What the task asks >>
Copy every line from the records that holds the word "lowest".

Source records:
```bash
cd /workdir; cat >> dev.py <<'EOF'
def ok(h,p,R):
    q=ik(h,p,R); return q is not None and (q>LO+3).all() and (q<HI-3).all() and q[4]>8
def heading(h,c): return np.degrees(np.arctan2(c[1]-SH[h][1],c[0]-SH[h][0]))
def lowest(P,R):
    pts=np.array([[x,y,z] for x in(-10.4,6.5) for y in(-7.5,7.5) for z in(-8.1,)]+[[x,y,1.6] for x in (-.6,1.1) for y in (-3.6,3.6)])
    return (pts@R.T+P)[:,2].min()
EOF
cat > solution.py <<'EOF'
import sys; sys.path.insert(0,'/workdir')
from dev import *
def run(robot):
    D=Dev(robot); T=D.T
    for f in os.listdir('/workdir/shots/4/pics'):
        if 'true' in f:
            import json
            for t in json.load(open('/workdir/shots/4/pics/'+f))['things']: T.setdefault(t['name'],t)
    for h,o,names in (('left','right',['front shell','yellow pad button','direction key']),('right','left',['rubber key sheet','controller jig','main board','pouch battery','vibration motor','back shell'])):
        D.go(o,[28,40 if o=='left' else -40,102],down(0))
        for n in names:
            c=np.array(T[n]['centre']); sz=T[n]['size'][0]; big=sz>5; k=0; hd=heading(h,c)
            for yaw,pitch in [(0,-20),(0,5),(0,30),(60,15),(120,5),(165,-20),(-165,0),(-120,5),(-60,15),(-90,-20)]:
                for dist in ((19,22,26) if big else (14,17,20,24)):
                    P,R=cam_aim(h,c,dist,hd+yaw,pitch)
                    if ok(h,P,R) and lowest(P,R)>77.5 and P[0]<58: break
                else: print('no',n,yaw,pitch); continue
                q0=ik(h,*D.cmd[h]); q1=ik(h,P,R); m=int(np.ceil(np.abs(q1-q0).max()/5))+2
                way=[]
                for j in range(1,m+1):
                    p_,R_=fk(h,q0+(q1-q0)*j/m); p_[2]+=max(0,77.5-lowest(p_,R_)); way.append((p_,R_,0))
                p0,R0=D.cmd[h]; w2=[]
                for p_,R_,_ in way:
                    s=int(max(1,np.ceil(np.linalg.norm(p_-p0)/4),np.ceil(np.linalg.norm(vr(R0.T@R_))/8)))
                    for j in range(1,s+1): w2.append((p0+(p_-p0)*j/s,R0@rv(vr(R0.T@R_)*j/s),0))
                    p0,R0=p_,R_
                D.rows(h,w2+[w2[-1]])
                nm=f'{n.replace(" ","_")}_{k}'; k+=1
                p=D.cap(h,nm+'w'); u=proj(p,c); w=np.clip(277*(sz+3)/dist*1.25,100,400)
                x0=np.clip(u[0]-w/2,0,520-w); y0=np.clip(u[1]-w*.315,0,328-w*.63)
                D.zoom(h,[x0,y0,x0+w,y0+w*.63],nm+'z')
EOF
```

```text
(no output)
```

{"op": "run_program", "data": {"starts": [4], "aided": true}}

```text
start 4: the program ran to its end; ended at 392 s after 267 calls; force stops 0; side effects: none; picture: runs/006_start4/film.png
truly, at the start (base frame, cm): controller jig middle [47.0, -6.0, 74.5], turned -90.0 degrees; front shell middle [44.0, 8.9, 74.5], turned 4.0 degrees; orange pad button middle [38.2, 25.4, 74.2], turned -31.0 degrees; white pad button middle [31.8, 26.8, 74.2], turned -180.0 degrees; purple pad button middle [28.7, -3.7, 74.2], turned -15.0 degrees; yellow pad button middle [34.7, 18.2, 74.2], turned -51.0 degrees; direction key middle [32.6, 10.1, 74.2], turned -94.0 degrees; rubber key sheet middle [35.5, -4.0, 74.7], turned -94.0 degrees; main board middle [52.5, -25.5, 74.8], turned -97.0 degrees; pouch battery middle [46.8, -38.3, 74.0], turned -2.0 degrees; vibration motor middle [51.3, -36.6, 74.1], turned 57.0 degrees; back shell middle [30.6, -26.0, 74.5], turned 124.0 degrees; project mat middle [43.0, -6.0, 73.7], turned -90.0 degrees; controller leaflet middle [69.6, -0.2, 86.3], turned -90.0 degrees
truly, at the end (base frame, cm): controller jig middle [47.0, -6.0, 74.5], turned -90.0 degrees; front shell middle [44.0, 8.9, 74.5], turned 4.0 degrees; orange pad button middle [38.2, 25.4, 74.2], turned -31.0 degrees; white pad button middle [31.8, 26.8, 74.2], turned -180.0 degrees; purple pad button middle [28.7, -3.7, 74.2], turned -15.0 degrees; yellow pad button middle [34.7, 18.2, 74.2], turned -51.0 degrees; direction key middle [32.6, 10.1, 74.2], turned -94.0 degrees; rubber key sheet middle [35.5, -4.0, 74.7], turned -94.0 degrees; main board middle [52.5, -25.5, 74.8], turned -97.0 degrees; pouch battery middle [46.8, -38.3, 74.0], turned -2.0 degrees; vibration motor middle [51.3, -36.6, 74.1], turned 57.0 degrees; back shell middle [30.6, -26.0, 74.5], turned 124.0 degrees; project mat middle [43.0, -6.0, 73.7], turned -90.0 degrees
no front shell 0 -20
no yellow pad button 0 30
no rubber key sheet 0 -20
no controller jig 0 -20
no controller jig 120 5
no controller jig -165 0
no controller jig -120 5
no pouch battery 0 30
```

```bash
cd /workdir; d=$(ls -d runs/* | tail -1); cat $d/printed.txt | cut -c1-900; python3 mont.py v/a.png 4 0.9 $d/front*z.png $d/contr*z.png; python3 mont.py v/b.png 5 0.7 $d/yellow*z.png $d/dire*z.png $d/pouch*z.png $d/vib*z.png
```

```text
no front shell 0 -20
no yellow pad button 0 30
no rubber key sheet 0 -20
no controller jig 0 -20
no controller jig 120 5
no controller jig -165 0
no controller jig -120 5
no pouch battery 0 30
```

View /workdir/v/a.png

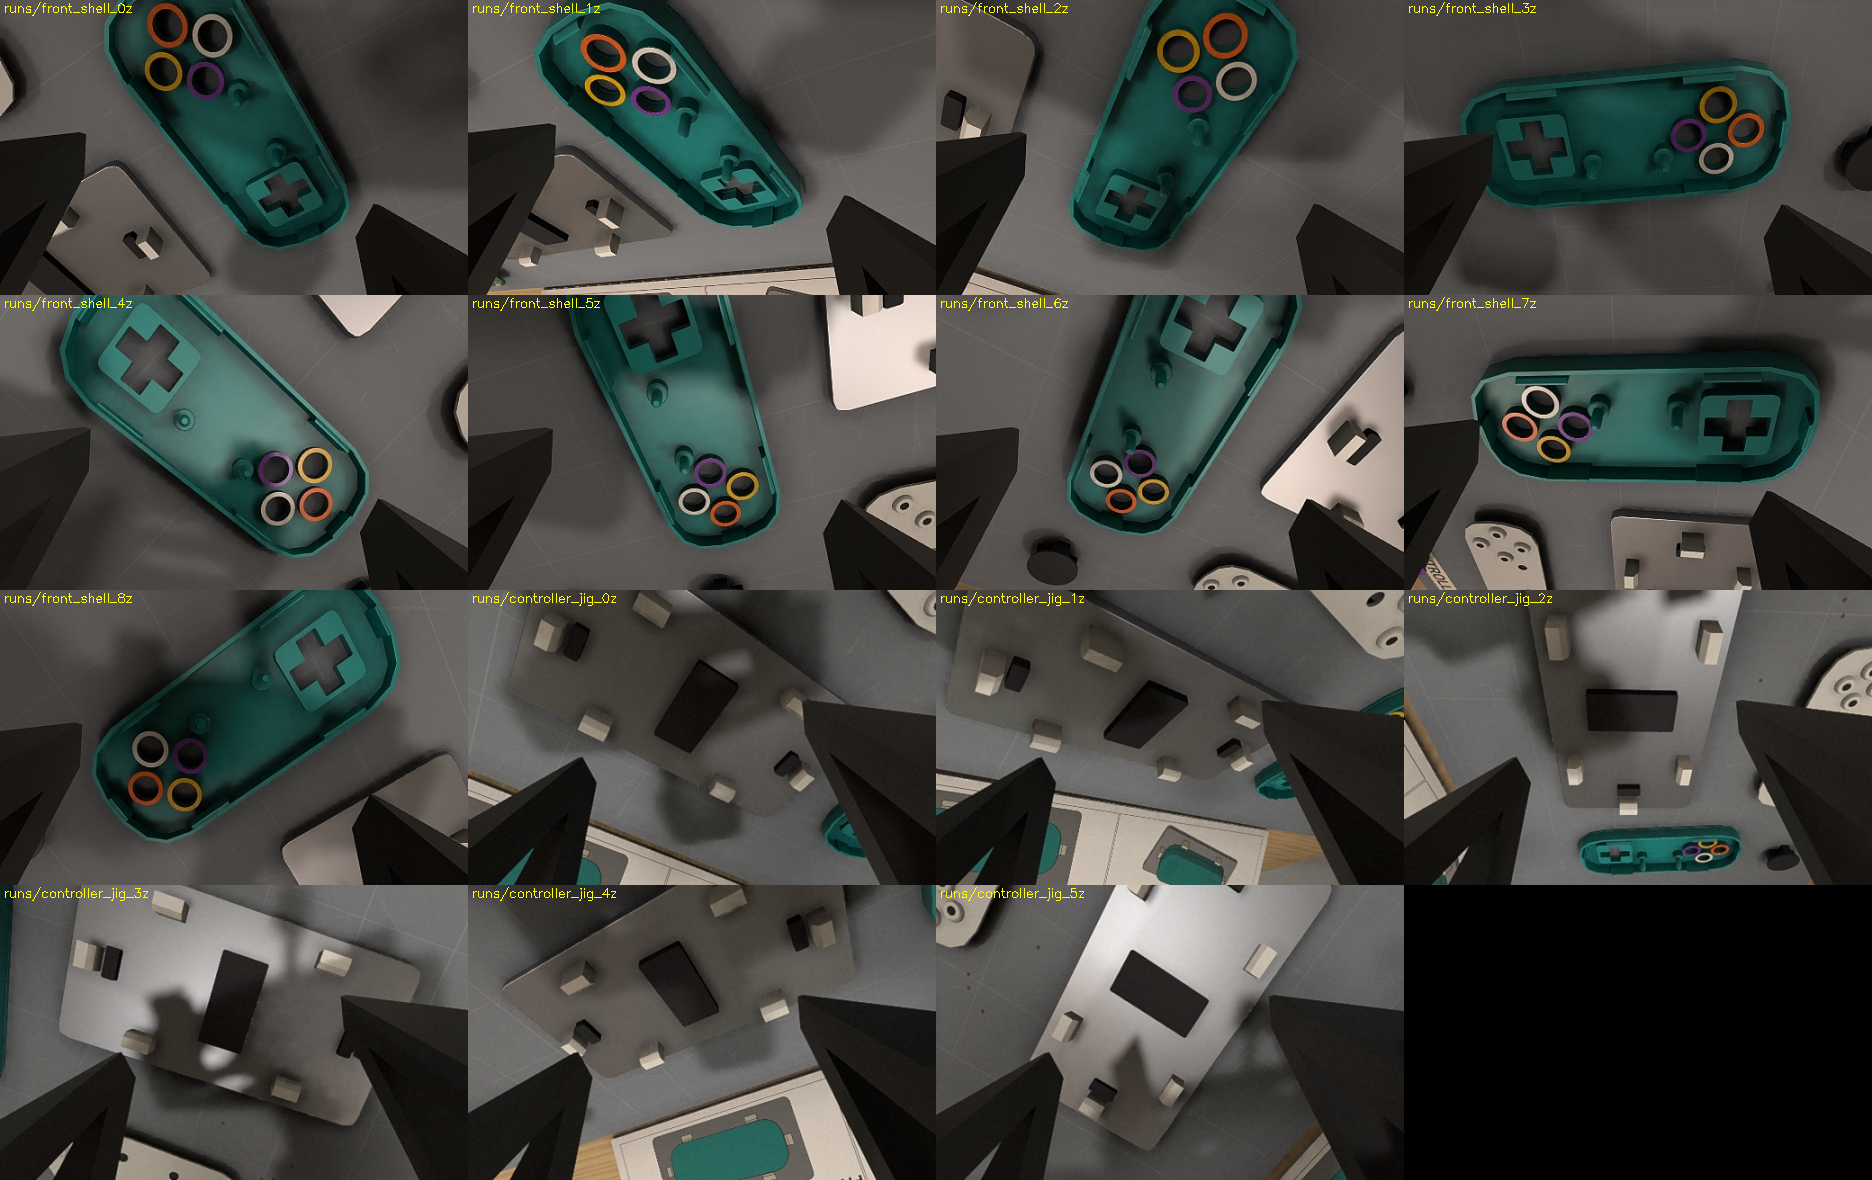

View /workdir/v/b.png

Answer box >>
def lowest(P,R):
                    if ok(h,P,R) and lowest(P,R)>77.5 and P[0]<58: break
                    p_,R_=fk(h,q0+(q1-q0)*j/m); p_[2]+=max(0,77.5-lowest(p_,R_)); way.append((p_,R_,0))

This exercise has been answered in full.